Семнадцать лет назад тогда еще молодой казак Рогат хаживал на Степь в сотне Гуляя Башкирцева. Мог саблей коню снести на полном скаку голову. Вся сотня была как один, матерые, хоть и молодые и шибко обиженные татарами. При крещении было у Рогата имя Василий — да кто об этом помнит. Родителей порешили крымцы, когда малому исполнилось едва шесть лет. Отца, данковского кузнеца, сразили степные стрелы прямо у наковальни. Он и толком оглядеться-то не успел. Мать иссекли плетьми и за косы таскали по всей деревне. Маленький Вася уцелел чудом, его просто не заметили среди прибившихся к хлеву телят. Свистели стрелы, горели дома, кричали и стонали люди, жалобно мычало стадо коров. Годовалый теленок, пораженный стрелой в глаз, рухнул и придавил, полностью накрыв собой, еще одного круглого сироту. Так и выжил будущий казак Рогат. А почему так прозвали еще в раннем детстве? Да потому, что малый драться со сверстниками предпочитал не кулаками, а со всего маху бить головой. Набычиться, бывало, по обидке и плевать ему, кто перед ним.

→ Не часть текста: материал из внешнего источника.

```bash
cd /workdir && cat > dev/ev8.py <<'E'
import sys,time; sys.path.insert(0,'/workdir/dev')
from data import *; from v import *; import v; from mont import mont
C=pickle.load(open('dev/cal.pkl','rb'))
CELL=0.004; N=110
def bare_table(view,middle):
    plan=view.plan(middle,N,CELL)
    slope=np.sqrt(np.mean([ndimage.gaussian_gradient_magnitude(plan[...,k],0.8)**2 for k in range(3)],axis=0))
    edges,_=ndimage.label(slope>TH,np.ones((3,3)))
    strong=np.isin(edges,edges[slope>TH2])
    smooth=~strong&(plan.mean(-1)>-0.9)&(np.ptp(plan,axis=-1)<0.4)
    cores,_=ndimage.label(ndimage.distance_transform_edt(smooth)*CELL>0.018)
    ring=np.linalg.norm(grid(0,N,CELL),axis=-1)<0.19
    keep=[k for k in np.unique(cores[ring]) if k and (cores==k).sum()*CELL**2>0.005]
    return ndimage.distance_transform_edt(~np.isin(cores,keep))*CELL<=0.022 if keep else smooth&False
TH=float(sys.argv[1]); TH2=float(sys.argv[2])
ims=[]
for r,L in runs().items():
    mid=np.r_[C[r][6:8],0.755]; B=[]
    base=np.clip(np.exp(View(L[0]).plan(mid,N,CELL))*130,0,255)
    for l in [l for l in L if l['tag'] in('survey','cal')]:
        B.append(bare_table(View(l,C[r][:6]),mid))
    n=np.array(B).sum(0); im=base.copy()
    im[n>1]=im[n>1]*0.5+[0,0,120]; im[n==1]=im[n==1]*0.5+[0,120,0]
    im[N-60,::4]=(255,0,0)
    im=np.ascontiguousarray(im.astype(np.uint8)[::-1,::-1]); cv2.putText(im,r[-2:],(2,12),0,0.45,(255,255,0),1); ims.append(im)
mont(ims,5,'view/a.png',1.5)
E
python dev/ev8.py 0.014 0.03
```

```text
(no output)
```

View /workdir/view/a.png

Разбежится, коли взрослый на пути, то в живот — головой, а сверстник — так получай по носу или по зубам. И так он наловчился, что многим стали мерещиться рога на лбу у малого. Он еще и добежать порой не успевает, а человек уже, того, лежит на земле и кости на лице щупает — не сломано ли где. Жил Рогат до семнадцати лет у вдовы Полосухи. Домашней работы чурался, потому в доме у них всегда вкривь да вкось было. Но если нужно в ночное коней пасти, то тут он первым завсегда просился. Вот там-то, в степи, и представлял он своих врагов и сек ковыли поначалу деревянной сабелькой, а потом уже и настоящей, боевой. У него такая появилась раньше других сверстников. В сарае у тетки Полосухи нашел. Видать, припрятывала до поры баба, но разве от такого далеко упрячешь, коли железо ратное продолжение плоти, а ярость — второе сердце.
Семнадцать стукнуло, крикнул Полосухе: «Не поминайте лихом, тетка! Я к Гуляю Башкирцеву!» И ускакал прочь, только хвост поднятой пыли долго висел над дорогой. Но за хвост тот не ухватишь да обратно не воротишь. Казак и есть казак! До Башкирцева Рогат не дошел, прибился к сотне атамана Полубояра.
Но в первом же бою под ним убило лошадь. Даже толком и саблей не взмахнул, как вокруг шеи сжался аркан степняка. Долго волокли его по земле, вначале одежонка клочьями пошла, потом и от кожи ничего не осталось. Обнаженный, кровавый куль скрутили веревками и бросили поперек конского крупа. Так оказался Рогат на знаменитом Дубовом рынке, что недалеко от Тмутаракани.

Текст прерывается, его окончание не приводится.